Has anyone else had a phase where you struggled to cope with things?
I'm 37, and am usually a calm, organised and level headed person. I don't get upset easily and don't get stressed or worked up easily. That has all changed now, I'm suddenly feeling like I can't cope and am overthinking everything.
It started after I made a mistake at work earlier in the year with massively knocked my confidence, and I have been on a downward spiral ever since. I'm struggling with infertility (trying for baby 2 for 18 months) and am reaching my 'deadline' of the end of the year. Things haven't been great at work, redundancies have been made and there is a lot of change/uncertainty at the moment. I lost my Grandma who I was extremely close with 18 months ago but am suddenly struggling with that again. I found out my Auntie who I'm close with is unwell yesterday, usually I would deal with news like that practically but I feel panicked by it and have been overthinking ever since.

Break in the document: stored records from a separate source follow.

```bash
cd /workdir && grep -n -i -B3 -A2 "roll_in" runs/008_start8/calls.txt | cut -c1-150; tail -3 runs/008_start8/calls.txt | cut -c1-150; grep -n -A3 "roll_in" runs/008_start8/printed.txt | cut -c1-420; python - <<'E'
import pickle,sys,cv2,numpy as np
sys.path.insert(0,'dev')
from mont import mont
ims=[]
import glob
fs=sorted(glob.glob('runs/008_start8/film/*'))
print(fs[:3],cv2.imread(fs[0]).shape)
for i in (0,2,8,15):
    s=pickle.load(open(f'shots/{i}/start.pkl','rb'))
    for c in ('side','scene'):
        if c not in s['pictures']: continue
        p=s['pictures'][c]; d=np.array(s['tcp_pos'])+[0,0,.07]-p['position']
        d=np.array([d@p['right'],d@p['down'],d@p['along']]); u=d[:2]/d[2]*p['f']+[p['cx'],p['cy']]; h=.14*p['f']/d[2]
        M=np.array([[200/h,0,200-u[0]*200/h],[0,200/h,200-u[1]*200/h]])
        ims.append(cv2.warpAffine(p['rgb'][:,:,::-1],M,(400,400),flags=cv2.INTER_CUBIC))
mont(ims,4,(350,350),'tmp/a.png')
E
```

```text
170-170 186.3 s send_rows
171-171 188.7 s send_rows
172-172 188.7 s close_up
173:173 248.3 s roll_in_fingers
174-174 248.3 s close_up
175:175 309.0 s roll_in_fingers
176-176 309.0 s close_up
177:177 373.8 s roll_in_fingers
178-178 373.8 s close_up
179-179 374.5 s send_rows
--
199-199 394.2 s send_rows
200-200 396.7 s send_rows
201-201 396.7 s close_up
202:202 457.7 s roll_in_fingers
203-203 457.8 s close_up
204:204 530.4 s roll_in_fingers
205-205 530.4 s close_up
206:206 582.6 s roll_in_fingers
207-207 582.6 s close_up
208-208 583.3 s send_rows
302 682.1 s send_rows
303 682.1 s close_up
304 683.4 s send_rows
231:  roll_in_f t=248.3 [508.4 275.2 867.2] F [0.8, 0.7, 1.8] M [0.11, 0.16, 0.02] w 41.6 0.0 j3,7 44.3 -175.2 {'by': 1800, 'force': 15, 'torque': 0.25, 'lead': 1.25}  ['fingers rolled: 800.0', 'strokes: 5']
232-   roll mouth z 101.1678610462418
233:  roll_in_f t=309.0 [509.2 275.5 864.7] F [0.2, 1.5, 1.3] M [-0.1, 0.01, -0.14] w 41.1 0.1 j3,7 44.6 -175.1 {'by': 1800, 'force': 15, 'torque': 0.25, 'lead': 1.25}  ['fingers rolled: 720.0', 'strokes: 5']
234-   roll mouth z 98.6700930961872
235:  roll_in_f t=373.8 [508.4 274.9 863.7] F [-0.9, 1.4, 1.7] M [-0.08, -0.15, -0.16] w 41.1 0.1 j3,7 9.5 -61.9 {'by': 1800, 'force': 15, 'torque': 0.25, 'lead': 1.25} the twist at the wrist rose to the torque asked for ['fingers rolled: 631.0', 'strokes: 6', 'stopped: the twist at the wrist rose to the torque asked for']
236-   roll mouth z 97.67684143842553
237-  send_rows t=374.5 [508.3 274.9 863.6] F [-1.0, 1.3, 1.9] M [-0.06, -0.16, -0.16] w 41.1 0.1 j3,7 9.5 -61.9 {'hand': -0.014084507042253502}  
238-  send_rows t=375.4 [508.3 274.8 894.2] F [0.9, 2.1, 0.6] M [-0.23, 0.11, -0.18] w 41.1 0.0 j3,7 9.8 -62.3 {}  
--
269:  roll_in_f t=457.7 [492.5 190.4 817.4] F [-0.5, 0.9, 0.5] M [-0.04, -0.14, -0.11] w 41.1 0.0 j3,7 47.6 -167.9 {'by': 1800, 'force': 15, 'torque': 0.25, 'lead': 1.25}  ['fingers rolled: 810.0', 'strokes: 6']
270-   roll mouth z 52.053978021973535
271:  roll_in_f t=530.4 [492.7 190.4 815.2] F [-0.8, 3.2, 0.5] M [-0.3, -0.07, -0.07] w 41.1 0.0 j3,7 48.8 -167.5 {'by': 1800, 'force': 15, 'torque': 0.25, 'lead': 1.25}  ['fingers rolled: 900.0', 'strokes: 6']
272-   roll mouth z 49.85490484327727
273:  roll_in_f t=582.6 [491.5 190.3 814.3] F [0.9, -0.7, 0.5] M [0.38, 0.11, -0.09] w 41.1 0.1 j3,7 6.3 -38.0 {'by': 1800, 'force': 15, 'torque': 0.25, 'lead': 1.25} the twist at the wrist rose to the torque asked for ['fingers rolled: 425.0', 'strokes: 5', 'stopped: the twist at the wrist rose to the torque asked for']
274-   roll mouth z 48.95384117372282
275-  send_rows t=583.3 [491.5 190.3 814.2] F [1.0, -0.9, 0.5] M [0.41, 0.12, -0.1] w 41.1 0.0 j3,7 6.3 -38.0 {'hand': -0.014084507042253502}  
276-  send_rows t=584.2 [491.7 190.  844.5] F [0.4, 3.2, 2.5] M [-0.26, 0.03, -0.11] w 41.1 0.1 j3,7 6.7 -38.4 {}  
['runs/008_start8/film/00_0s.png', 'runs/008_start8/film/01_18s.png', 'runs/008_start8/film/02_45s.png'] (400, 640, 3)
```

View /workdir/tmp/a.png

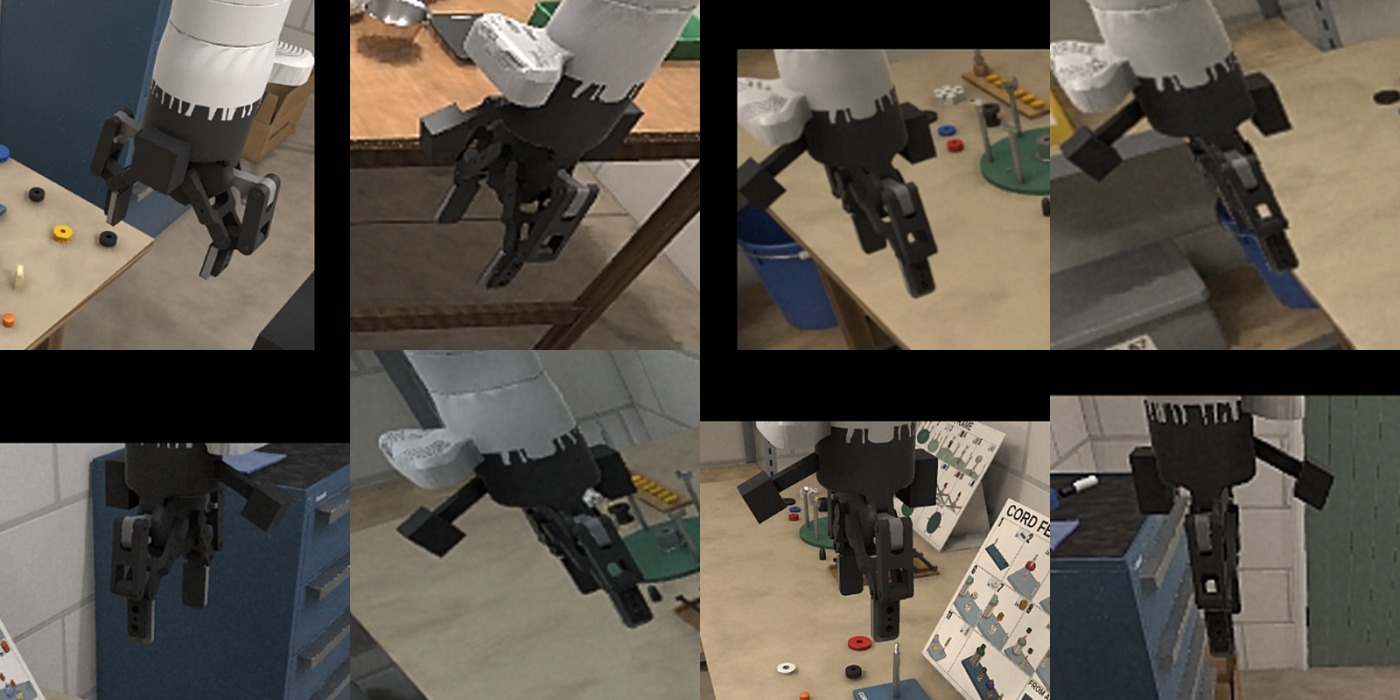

I just have no confidence in myself, don't trust myself with anything and feel like even the smallest things, like someone not replying to a message, are really affecting me. I also keep forgetting things, losing things etc and am now worrying about that too. It's like I'm a different person.
I'm not sure what I want from this thread, I'm just not familiar with this feeling and am worried this is who I am now. Has anyone been through similar, is there anything I can do to fix it or stop it spiraling any further out of control?